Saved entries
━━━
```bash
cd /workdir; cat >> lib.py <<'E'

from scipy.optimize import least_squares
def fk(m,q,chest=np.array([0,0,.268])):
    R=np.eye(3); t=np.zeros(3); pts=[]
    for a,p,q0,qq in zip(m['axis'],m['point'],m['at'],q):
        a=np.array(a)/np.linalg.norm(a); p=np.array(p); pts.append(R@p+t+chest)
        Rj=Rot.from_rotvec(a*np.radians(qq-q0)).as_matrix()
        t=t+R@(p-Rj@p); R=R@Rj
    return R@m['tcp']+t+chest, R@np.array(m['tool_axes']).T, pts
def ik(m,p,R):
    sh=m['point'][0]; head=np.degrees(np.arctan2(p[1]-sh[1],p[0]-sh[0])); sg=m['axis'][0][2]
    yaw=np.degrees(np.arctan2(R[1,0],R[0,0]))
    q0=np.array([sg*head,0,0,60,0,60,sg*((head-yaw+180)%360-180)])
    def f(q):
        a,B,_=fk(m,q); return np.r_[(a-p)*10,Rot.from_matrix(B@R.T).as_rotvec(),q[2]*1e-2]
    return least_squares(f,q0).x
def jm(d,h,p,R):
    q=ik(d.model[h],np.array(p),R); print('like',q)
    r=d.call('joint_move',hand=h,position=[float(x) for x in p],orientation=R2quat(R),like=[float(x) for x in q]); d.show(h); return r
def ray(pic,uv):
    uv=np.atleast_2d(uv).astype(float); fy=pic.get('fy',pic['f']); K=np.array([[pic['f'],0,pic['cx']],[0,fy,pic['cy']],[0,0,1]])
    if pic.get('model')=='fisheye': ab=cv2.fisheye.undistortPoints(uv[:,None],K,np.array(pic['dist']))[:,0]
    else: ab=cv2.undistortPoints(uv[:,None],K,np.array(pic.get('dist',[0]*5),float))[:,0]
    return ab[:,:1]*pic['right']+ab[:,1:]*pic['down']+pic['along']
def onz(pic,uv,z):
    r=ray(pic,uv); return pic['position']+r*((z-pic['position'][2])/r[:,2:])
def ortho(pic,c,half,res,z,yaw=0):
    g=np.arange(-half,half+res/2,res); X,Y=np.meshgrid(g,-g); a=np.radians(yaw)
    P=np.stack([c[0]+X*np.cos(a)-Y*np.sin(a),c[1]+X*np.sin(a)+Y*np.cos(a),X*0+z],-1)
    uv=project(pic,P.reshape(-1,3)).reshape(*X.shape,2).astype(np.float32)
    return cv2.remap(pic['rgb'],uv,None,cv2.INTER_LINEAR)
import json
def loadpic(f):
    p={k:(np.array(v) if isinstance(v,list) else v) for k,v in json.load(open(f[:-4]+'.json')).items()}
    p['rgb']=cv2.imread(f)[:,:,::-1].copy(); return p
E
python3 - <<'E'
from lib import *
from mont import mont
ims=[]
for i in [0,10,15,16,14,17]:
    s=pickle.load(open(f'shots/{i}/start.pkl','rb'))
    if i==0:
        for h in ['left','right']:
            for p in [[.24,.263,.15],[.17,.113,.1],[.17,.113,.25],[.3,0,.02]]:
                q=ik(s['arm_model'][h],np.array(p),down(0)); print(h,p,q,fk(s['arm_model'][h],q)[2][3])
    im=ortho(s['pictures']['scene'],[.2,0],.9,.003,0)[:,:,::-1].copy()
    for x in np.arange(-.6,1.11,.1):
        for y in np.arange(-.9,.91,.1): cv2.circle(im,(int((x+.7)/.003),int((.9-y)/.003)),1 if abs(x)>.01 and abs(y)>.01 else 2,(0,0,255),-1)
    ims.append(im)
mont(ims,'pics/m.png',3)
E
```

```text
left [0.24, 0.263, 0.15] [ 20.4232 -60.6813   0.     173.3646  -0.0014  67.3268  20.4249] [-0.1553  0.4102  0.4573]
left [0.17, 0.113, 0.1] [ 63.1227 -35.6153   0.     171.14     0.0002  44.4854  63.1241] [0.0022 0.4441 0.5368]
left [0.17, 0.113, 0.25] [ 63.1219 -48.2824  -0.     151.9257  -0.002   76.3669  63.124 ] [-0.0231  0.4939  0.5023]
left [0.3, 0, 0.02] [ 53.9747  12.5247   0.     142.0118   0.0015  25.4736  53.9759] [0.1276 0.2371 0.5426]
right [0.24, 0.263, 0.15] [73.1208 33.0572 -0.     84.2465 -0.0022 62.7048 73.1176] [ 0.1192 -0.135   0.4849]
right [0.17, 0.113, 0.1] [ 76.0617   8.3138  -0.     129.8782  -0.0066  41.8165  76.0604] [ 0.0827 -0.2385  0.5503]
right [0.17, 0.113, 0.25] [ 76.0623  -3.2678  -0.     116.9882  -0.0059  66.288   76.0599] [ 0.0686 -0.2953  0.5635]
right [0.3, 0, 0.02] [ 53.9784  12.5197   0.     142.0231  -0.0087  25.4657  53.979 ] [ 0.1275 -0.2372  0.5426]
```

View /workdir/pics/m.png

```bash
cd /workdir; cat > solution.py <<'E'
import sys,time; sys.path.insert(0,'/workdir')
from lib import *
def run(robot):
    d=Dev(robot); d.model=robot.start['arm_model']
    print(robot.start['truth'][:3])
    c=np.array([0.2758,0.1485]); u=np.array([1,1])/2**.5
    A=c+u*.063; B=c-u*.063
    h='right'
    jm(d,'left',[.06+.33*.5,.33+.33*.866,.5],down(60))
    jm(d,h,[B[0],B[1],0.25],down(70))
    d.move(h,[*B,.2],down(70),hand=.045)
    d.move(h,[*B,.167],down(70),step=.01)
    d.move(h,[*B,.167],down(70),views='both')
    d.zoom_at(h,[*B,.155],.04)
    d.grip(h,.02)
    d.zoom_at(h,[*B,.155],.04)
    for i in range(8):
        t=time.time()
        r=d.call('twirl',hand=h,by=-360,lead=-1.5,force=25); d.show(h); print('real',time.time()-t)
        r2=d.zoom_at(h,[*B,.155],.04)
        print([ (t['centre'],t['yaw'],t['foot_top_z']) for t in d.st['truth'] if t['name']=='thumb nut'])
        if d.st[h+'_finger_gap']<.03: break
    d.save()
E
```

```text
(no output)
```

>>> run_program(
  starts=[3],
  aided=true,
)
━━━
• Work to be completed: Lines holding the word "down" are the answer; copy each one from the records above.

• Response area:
    return ab[:,:1]*pic['right']+ab[:,1:]*pic['down']+pic['along']
                q=ik(s['arm_model'][h],np.array(p),down(0)); print(h,p,q,fk(s['arm_model'][h],q)[2][3])
    jm(d,'left',[.06+.33*.5,.33+.33*.866,.5],down(60))
    jm(d,h,[B[0],B[1],0.25],down(70))
    d.move(h,[*B,.2],down(70),hand=.045)
    d.move(h,[*B,.167],down(70),step=.01)
    d.move(h,[*B,.167],down(70),views='both')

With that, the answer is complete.